In 2010, ModeRNA Therapeutics was formed to commercialize the research of stem cell biologist Derrick Rossi. Rossi had developed a method of modifying mRNA by first transfecting it into human cells, then dedifferentiating it into bone marrow stem cells which could then be further differentiated into desired target cell types. Rossi approached fellow Harvard University faculty member Tim Springer, who solicited co-investment from Kenneth R. Chien, Robert Langer, and venture capital firm Flagship Ventures.

In March 2013, Moderna’s fate was transformed when it signed a five-year exclusive option agreement with AstraZeneca to discover, develop, and commercialize mRNA for treatments in the therapeutic areas of cardiovascular, metabolic, and renal diseases, and selected targets for cancer. The agreement included a $240 million upfront payment to Moderna, a payment which was “one of the largest ever initial payments in a pharmaceutical industry licensing deal that does not involve a drug already being tested in clinical trials,” and an eight percent share in Moderna.[11]

A 2016 STAT investigation found that the Moderna’s toxic work environment had for years driven away top talent due to the ego of its CEO, Stéphane Bancel, who had risen through the ranks of pharmaceutical giant Eli Lilly, eventually leading the company’s Belgian operation, before becoming CEO of the French diagnostics firm bioMérieux. At least a dozen highly placed executives had quit in the four years prior, including heads of finance, technology, manufacturing, and science. One example was big-name hire Joseph Bolen, who came aboard in 2013 to lead Moderna’s R&D efforts, but stepped down abruptly in 2016. “No scientist in his right mind would leave that job unless there was something wrong with the science or the personnel,” said a person close to the company at the time.[12]

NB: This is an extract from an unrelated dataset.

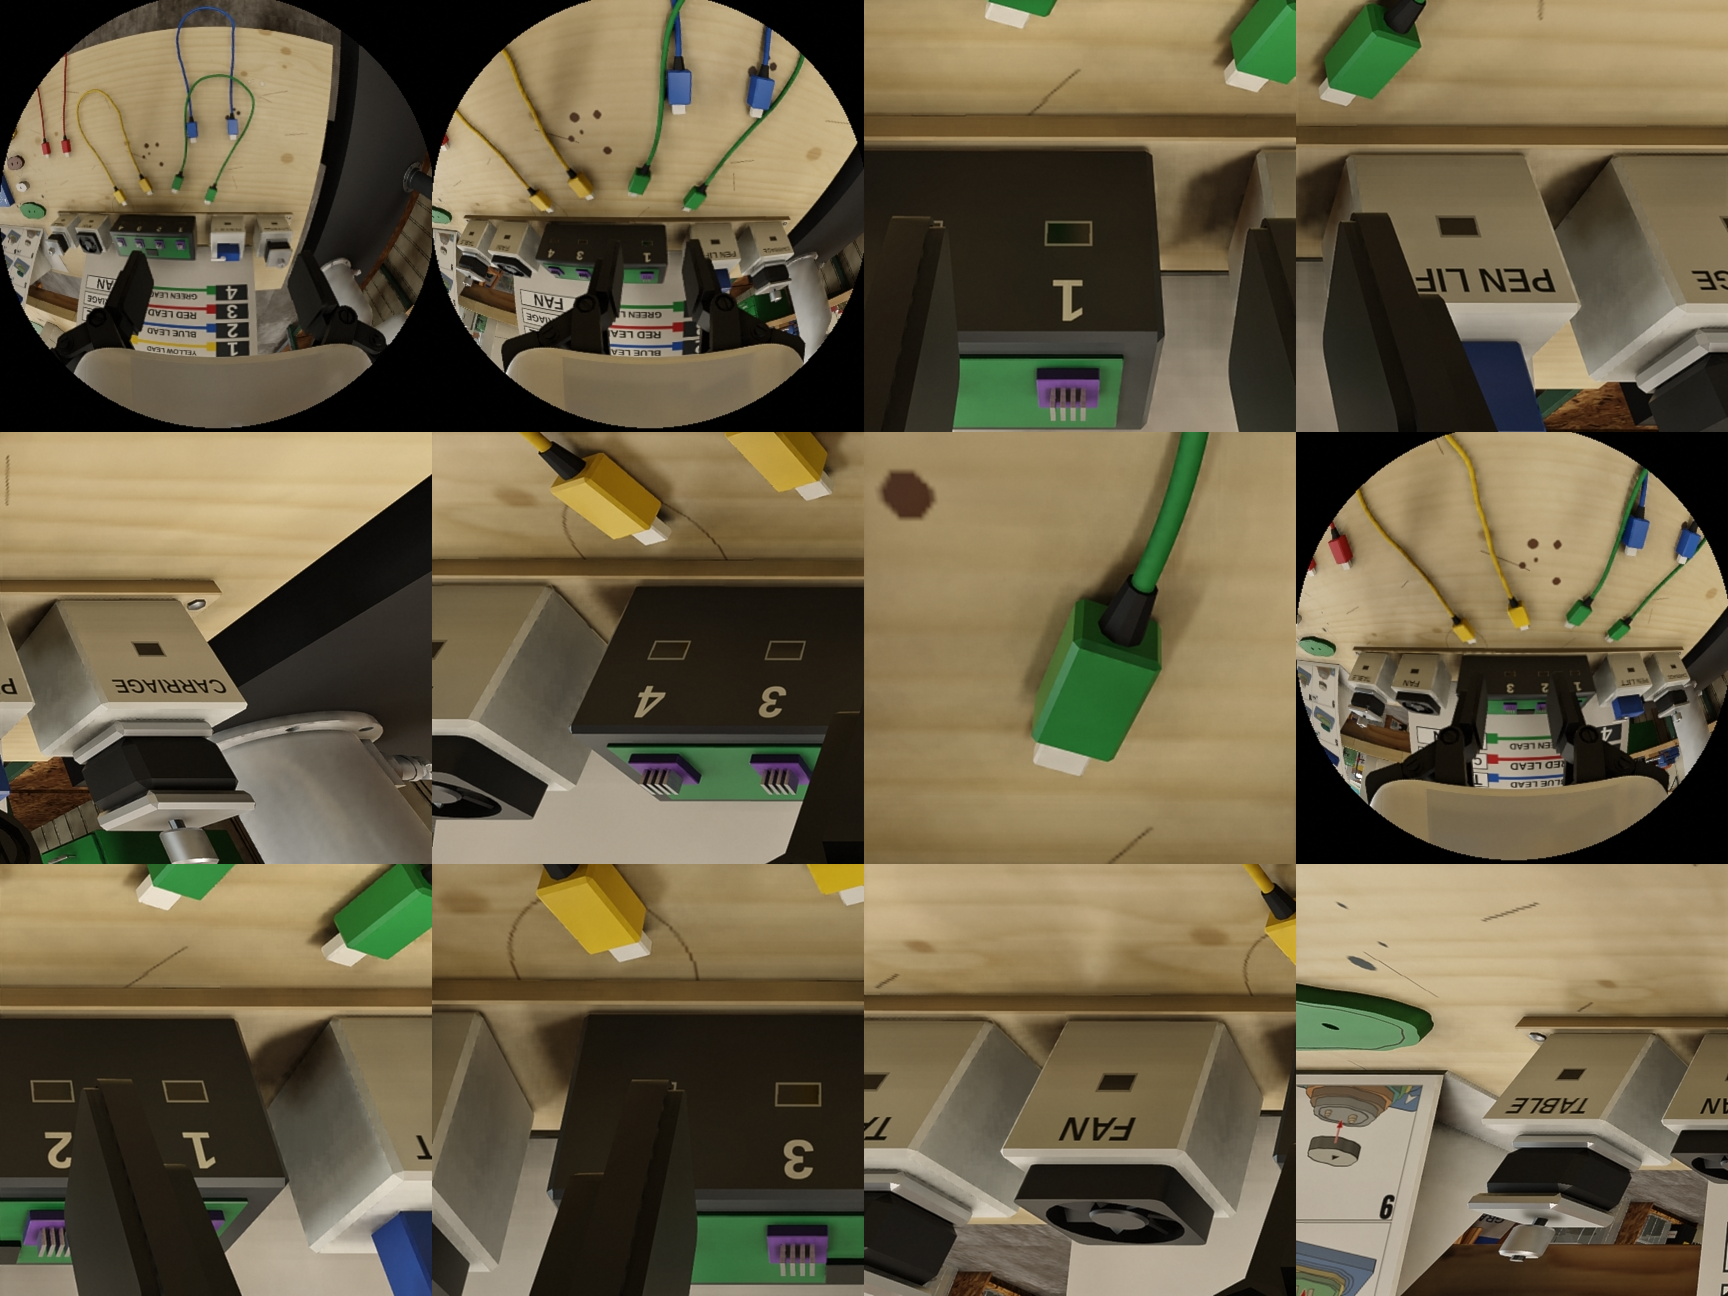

The company has published no data supporting its vaunted technology, and it’s so secretive that some job candidates have to sign nondisclosure agreements before they come in to interview. When Moderna moved its first two potential vaccines into human trials in 2016, executives wouldn’t reveal which diseases the vaccines targetted, and they did not list the studies on the public federal registry, ClinicalTrials.gov. “We think that when the world does get to see Moderna, they’re going to see something far larger in its scope than anybody’s seen before,” said Peter Kolchinsky, whose RA Capital Management owns a stake in the company.[13]

In February 2016, a Nature editorial criticized Moderna for not publishing any peer-reviewed papers on its technology, unlike most other emerging and established biotech companies, and compared its approach to that of the controversially failed Theranos.[14] In September 2018, Thrillist published an article titled, “Why This Secretive Tech Start-Up Could Be The Next Theranos”[15] criticizing its reputation for secrecy and the absence of scientific validation or independent peer-review of its research, though having the highest valuation of any U.S. private biotech company at more than $5 billion.[11][33] A former Moderna scientist told Stat: “It’s a case of the emperor’s new clothes. They’re running an investment firm, and then hopefully it also develops a drug that’s successful.”[16]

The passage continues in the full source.